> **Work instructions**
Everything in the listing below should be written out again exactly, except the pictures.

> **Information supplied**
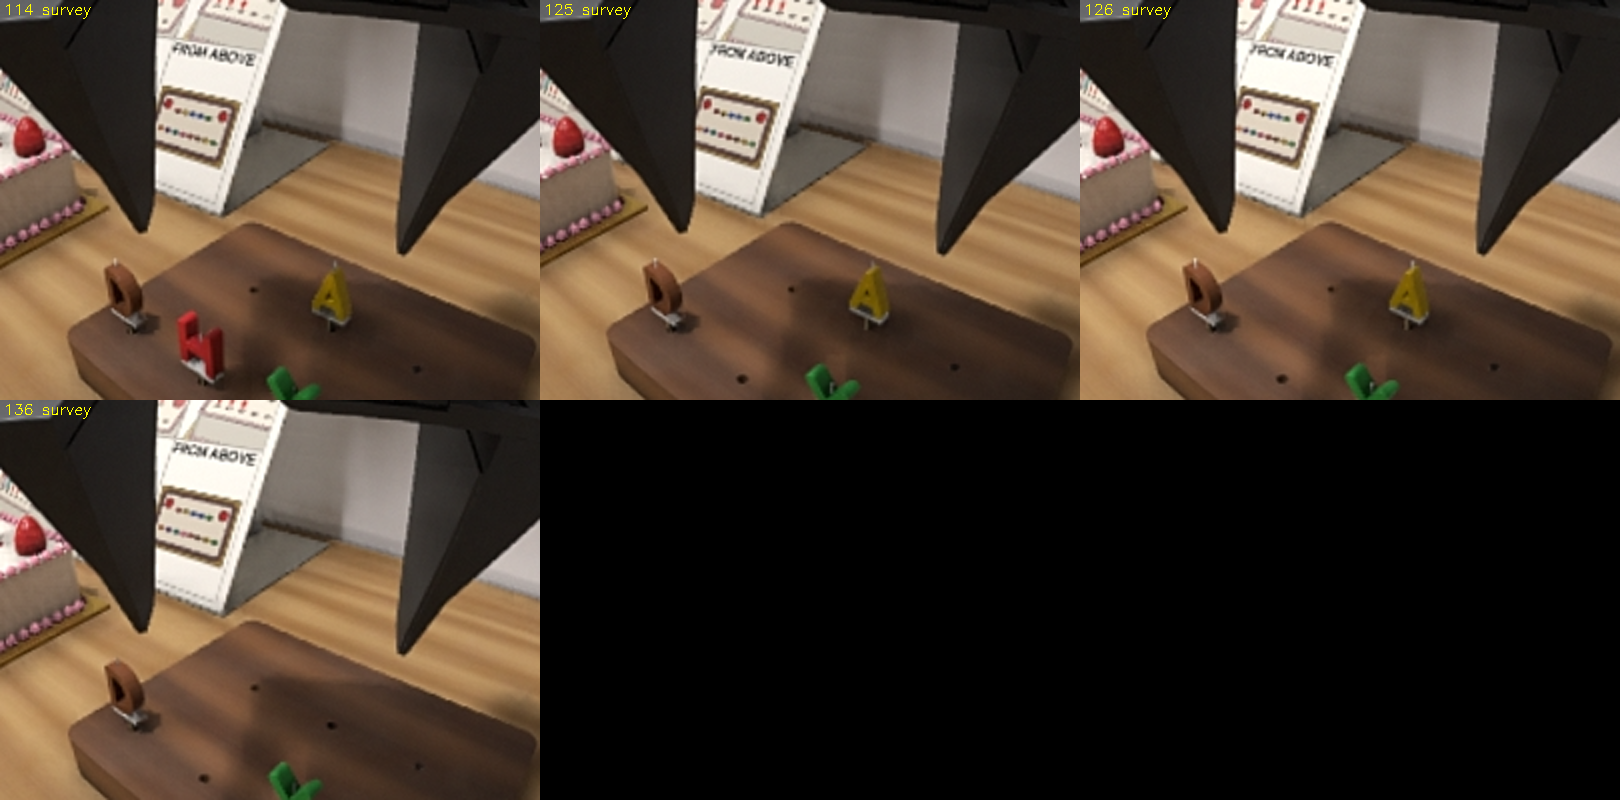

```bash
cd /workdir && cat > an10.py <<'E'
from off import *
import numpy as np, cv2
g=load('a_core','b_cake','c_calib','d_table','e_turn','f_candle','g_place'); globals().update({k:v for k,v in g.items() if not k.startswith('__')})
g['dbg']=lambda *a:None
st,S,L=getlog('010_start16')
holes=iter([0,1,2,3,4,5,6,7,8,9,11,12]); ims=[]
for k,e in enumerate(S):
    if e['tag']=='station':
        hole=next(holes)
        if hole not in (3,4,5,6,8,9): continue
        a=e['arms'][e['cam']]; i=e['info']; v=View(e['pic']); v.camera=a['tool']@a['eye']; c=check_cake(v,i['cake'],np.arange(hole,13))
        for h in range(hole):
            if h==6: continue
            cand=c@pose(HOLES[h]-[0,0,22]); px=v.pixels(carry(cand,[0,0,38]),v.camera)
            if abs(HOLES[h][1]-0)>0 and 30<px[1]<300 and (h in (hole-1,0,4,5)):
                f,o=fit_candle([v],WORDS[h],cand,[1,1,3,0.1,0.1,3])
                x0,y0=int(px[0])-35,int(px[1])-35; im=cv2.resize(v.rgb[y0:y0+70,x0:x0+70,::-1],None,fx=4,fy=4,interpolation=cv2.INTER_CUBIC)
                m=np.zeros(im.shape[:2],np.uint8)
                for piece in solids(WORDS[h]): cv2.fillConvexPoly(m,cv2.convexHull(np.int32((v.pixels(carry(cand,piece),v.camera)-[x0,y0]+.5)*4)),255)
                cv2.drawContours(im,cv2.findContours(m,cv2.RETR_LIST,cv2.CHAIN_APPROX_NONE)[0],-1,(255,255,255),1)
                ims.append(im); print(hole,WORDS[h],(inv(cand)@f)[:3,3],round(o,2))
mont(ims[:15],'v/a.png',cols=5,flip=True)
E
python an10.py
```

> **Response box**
```bash
cd /workdir && cat > an10.py <<'E'
from off import *
import numpy as np, cv2
g=load('a_core','b_cake','c_calib','d_table','e_turn','f_candle','g_place'); globals().update({k:v for k,v in g.items() if not k.startswith('__')})
g['dbg']=lambda *a:None
st,S,L=getlog('010_start16')
holes=iter([0,1,2,3,4,5,6,7,8,9,11,12]); ims=[]
for k,e in enumerate(S):
    if e['tag']=='station':
        hole=next(holes)
        if hole not in (3,4,5,6,8,9): continue
        a=e['arms'][e['cam']]; i=e['info']; v=View(e['pic']); v.camera=a['tool']@a['eye']; c=check_cake(v,i['cake'],np.arange(hole,13))
        for h in range(hole):
            if h==6: continue
            cand=c@pose(HOLES[h]-[0,0,22]); px=v.pixels(carry(cand,[0,0,38]),v.camera)
            if abs(HOLES[h][1]-0)>0 and 30<px[1]<300 and (h in (hole-1,0,4,5)):
                f,o=fit_candle([v],WORDS[h],cand,[1,1,3,0.1,0.1,3])
                x0,y0=int(px[0])-35,int(px[1])-35; im=cv2.resize(v.rgb[y0:y0+70,x0:x0+70,::-1],None,fx=4,fy=4,interpolation=cv2.INTER_CUBIC)
                m=np.zeros(im.shape[:2],np.uint8)
                for piece in solids(WORDS[h]): cv2.fillConvexPoly(m,cv2.convexHull(np.int32((v.pixels(carry(cand,piece),v.camera)-[x0,y0]+.5)*4)),255)
                cv2.drawContours(im,cv2.findContours(m,cv2.RETR_LIST,cv2.CHAIN_APPROX_NONE)[0],-1,(255,255,255),1)
                ims.append(im); print(hole,WORDS[h],(inv(cand)@f)[:3,3],round(o,2))
mont(ims[:15],'v/a.png',cols=5,flip=True)
E
python an10.py
```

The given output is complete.